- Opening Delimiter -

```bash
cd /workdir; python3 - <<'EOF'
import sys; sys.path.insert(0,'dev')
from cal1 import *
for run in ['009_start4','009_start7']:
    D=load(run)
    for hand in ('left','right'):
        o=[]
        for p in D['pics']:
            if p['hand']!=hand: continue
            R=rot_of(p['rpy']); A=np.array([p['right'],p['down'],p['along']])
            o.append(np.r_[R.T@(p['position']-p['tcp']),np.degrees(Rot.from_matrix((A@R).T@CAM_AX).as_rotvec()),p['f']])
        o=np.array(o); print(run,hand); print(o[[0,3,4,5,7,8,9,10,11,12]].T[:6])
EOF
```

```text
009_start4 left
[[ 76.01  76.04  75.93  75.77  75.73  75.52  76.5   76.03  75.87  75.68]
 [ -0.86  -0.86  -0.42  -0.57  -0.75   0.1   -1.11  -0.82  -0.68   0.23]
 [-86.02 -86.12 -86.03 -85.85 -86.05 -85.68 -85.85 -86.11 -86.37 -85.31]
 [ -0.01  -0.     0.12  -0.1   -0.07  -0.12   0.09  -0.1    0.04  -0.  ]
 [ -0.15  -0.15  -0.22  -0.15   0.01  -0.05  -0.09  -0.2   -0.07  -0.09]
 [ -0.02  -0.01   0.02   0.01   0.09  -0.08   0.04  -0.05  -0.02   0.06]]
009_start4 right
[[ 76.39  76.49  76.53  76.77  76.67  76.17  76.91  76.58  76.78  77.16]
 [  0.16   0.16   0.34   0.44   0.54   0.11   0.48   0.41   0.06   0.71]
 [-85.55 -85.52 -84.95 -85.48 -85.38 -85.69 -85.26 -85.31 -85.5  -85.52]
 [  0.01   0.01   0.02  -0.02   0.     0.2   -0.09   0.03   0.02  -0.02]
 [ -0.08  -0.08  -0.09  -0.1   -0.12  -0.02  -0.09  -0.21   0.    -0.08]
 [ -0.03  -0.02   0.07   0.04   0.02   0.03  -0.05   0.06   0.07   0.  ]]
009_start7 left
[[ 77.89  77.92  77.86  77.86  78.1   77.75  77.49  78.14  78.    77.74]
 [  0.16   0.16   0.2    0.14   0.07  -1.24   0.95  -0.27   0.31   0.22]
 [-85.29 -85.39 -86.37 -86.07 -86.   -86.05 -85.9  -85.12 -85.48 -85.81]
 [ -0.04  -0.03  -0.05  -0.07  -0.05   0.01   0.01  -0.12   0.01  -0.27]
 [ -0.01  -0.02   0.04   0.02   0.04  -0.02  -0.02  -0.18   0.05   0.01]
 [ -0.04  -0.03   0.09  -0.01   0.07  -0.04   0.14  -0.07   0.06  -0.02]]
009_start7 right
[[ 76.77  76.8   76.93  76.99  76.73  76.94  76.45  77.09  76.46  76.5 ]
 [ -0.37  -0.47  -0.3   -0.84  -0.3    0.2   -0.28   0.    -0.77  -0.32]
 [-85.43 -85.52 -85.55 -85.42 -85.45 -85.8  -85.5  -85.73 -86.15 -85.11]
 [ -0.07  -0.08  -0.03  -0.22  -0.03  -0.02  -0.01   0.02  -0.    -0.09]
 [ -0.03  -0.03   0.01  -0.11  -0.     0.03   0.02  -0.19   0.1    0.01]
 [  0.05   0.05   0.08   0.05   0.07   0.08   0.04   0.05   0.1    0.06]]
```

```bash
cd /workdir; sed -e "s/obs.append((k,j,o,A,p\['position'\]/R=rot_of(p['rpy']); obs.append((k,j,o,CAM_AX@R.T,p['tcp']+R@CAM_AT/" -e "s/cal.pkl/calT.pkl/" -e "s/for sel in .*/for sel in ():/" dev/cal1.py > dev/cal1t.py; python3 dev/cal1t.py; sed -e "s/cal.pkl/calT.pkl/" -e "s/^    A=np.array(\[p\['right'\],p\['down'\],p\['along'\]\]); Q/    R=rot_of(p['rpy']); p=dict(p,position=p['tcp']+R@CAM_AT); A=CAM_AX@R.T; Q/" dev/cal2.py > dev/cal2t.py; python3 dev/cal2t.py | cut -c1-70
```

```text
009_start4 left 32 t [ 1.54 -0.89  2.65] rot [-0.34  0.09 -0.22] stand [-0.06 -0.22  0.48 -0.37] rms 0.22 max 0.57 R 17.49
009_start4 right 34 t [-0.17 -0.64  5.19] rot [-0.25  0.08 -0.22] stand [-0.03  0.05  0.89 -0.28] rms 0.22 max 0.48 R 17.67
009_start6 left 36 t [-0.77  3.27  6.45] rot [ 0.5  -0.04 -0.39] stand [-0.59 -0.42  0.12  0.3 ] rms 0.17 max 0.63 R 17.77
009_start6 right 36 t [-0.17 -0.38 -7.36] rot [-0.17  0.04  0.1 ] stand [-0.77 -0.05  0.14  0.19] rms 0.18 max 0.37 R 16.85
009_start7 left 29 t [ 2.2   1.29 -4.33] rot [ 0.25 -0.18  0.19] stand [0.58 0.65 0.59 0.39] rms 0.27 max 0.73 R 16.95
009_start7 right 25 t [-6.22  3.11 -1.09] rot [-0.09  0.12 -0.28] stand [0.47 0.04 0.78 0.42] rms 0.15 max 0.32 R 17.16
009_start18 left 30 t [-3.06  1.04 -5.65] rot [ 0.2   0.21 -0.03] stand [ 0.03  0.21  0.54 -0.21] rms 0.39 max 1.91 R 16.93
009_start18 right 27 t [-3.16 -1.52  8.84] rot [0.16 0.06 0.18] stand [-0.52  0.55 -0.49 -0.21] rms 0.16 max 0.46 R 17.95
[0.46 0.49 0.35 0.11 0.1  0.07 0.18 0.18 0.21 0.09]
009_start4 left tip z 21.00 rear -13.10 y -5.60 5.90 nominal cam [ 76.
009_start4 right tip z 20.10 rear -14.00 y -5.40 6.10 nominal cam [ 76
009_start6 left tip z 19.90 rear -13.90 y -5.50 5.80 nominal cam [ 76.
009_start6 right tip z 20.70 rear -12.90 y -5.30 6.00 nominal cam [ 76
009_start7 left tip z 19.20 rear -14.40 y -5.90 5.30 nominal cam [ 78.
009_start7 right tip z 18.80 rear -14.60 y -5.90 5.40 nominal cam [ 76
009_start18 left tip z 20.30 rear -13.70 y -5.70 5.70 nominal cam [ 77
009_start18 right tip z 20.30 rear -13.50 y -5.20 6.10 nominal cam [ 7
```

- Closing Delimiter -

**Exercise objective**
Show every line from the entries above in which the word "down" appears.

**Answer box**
            R=rot_of(p['rpy']); A=np.array([p['right'],p['down'],p['along']])
cd /workdir; sed -e "s/obs.append((k,j,o,A,p\['position'\]/R=rot_of(p['rpy']); obs.append((k,j,o,CAM_AX@R.T,p['tcp']+R@CAM_AT/" -e "s/cal.pkl/calT.pkl/" -e "s/for sel in .*/for sel in ():/" dev/cal1.py > dev/cal1t.py; python3 dev/cal1t.py; sed -e "s/cal.pkl/calT.pkl/" -e "s/^    A=np.array(\[p\['right'\],p\['down'\],p\['along'\]\]); Q/    R=rot_of(p['rpy']); p=dict(p,position=p['tcp']+R@CAM_AT); A=CAM_AX@R.T; Q/" dev/cal2.py > dev/cal2t.py; python3 dev/cal2t.py | cut -c1-70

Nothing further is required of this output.